Writing in Rolling Stone, Janet Maslin thought the album’s lyrics were almost too clever for their own good:
There's an overload of cleverness on the LP – more smartly turned phrases than twelve songs ordinarily could bear. . . . Costello's songs are dense the way Bob Dylan's used to be, driven by the singer’s faith that if this line doesn't get you, the next one will, and compressed so tightly that they lend themselves to endless rediscovery. He has something like the younger Dylan's rashness, too, being hotheaded enough to oversimplify anything for the sake of a good line, and being a good enough writer to get away with it. His puns are so outrageous they're irresistible.
Today’s featured song, “Chemistry Class,” is as full of wordplay as any song on the album. In addition to the couplet quoted at the beginning of this post – which rhymes only in your mind – there’s this rather line:
People-pleasing people pleasing people like you
Which is to say, “people-pleasing people” (the subject) “pleasing” (the verb) “people” (the object) “like you.”
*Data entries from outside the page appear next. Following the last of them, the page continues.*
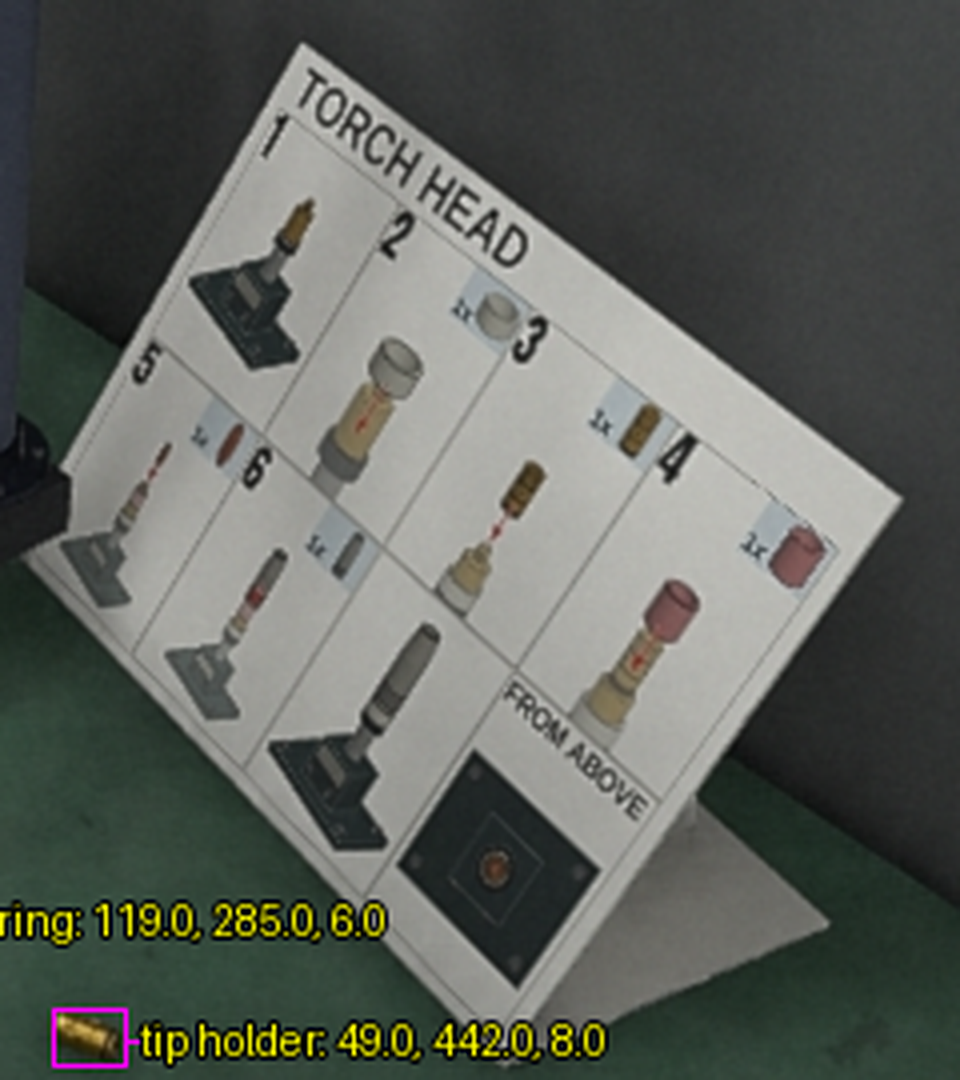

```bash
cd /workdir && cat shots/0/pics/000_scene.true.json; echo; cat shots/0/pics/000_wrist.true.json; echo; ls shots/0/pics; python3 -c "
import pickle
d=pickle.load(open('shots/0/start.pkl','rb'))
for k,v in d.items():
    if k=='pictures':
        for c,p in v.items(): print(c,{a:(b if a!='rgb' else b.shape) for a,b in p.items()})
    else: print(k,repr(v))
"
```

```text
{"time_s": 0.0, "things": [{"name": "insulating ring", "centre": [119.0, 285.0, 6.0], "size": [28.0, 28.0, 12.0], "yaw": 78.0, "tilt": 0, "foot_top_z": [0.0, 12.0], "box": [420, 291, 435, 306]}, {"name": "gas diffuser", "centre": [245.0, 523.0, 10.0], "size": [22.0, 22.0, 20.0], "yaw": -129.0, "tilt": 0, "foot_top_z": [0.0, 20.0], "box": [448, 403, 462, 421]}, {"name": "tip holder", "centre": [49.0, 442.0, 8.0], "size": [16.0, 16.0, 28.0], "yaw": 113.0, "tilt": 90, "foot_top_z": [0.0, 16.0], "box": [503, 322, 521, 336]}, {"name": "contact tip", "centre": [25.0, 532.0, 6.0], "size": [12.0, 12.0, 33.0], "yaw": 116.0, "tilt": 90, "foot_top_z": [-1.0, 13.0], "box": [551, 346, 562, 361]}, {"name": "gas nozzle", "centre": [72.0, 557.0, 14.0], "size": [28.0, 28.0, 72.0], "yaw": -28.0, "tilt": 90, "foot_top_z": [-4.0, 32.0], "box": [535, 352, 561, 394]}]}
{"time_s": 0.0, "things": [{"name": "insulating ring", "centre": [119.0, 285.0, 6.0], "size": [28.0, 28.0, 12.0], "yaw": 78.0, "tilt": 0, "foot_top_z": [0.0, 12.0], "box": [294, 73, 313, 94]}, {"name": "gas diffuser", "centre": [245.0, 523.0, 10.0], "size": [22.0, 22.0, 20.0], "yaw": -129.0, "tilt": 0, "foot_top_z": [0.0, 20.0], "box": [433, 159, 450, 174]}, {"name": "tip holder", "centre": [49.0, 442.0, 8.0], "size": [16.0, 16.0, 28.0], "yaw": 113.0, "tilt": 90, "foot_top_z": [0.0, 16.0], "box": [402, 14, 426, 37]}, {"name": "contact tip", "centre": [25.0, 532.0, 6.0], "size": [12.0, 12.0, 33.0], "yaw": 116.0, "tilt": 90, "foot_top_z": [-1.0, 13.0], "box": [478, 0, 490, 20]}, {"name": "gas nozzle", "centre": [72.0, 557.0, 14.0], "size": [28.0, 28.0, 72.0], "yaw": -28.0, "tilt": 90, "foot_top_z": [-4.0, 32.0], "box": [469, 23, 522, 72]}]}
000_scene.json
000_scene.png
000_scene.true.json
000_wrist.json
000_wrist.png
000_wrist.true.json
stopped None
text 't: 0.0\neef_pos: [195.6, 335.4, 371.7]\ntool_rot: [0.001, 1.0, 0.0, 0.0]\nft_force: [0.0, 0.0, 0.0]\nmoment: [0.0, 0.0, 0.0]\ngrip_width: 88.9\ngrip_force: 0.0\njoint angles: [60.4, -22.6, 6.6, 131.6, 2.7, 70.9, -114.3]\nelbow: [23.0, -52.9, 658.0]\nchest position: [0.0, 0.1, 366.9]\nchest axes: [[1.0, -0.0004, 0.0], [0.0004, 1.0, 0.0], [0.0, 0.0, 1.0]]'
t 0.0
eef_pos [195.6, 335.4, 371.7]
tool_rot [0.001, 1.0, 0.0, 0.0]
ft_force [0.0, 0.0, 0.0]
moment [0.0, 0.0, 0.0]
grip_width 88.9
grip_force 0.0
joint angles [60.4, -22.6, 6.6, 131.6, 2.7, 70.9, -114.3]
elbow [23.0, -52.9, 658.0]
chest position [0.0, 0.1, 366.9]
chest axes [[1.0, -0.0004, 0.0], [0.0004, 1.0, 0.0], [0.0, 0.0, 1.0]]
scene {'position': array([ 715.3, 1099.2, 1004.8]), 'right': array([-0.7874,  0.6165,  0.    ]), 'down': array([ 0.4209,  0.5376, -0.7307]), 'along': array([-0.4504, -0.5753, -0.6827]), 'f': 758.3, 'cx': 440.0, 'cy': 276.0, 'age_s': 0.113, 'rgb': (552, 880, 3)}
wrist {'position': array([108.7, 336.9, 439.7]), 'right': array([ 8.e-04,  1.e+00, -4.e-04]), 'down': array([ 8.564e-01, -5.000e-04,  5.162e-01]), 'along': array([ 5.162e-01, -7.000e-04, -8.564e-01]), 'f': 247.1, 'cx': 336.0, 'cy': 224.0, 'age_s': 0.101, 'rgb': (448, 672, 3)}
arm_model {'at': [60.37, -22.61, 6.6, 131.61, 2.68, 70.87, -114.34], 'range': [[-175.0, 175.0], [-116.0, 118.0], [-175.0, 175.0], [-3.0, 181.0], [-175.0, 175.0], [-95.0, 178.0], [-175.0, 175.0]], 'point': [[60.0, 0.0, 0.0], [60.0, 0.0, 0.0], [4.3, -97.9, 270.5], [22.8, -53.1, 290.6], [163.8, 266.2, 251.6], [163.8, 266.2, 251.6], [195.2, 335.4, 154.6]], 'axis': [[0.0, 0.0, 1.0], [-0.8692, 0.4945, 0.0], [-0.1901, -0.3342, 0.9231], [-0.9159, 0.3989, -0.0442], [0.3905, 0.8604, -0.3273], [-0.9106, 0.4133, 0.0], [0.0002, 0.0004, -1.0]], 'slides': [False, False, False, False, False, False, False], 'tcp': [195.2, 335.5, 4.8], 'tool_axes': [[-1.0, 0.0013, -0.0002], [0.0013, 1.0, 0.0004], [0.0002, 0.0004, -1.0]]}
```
Matt LeMay of Pitchfork questioned whether the album was well-served by its “extravagantly layered” production – which was characterized by “dense instrumentation and rich, effusive textures,” and which “often serves to conceal, rather than reveal the nuances of Costello's songwriting”:
In the end, the greatest strength of Armed Forces may be the same thing that makes it less viscerally powerful than Costello's two prior records – its songs absolutely demand to be appreciated for their craftsmanship.
I disagree. Most pop records exhibit too little craftsmanship, not too much. Some records benefit from bare-bones arrangements and heart-worn-on-the-sleeve vocals, but Armed Forces is the better for its smart (and smart-ass) lyrics and tour de force production.
You’ll need to fasten your seatbelt before listening to Armed Forces, but not because it’s going to be a bumpy night – the ride is a smooth one, but you’re traveling at high speed, and you never know when you’re going to unexpectedly change directions.